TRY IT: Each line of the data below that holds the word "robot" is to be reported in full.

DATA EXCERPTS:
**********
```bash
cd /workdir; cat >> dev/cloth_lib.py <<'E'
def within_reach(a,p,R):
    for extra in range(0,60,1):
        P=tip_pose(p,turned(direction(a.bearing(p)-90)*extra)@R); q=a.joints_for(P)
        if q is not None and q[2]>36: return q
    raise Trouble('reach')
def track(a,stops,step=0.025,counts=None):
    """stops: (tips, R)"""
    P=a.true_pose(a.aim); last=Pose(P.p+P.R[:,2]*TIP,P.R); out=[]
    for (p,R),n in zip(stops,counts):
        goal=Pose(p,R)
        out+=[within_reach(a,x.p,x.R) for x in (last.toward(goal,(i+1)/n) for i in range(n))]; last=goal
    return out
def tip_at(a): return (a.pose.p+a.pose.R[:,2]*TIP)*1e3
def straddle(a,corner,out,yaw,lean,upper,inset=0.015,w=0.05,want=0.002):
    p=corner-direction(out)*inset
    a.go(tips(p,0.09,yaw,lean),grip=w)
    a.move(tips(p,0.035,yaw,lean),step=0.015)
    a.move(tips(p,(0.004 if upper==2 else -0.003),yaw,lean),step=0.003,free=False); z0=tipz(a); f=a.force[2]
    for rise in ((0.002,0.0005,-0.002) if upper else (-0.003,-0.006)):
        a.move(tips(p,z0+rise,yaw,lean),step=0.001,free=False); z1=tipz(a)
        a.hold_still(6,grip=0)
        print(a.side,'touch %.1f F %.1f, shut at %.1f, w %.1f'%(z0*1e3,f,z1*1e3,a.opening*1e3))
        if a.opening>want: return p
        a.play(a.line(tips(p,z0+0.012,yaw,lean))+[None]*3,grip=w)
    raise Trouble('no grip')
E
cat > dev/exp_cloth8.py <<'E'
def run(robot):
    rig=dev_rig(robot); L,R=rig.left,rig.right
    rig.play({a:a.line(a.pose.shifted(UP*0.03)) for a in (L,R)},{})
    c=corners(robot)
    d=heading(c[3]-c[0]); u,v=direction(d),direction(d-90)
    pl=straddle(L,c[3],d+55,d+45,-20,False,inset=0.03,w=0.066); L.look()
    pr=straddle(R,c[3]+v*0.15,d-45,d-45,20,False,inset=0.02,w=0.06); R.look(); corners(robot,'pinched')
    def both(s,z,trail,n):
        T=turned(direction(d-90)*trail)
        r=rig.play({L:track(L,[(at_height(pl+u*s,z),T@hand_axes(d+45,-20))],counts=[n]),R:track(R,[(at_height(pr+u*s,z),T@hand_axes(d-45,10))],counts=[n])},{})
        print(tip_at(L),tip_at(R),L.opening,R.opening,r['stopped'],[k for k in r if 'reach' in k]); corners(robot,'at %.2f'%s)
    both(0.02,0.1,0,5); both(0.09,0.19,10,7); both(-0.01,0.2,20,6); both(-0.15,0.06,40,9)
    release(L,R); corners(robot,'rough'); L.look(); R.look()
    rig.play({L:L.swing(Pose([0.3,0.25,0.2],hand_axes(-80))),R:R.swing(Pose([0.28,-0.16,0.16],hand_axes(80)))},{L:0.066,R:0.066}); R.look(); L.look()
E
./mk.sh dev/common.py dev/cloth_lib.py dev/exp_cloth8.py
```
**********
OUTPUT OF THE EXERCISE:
def run(robot):
    rig=dev_rig(robot); L,R=rig.left,rig.right
    c=corners(robot)
    pr=straddle(R,c[3]+v*0.15,d-45,d-45,20,False,inset=0.02,w=0.06); R.look(); corners(robot,'pinched')
        print(tip_at(L),tip_at(R),L.opening,R.opening,r['stopped'],[k for k in r if 'reach' in k]); corners(robot,'at %.2f'%s)
    release(L,R); corners(robot,'rough'); L.look(); R.look()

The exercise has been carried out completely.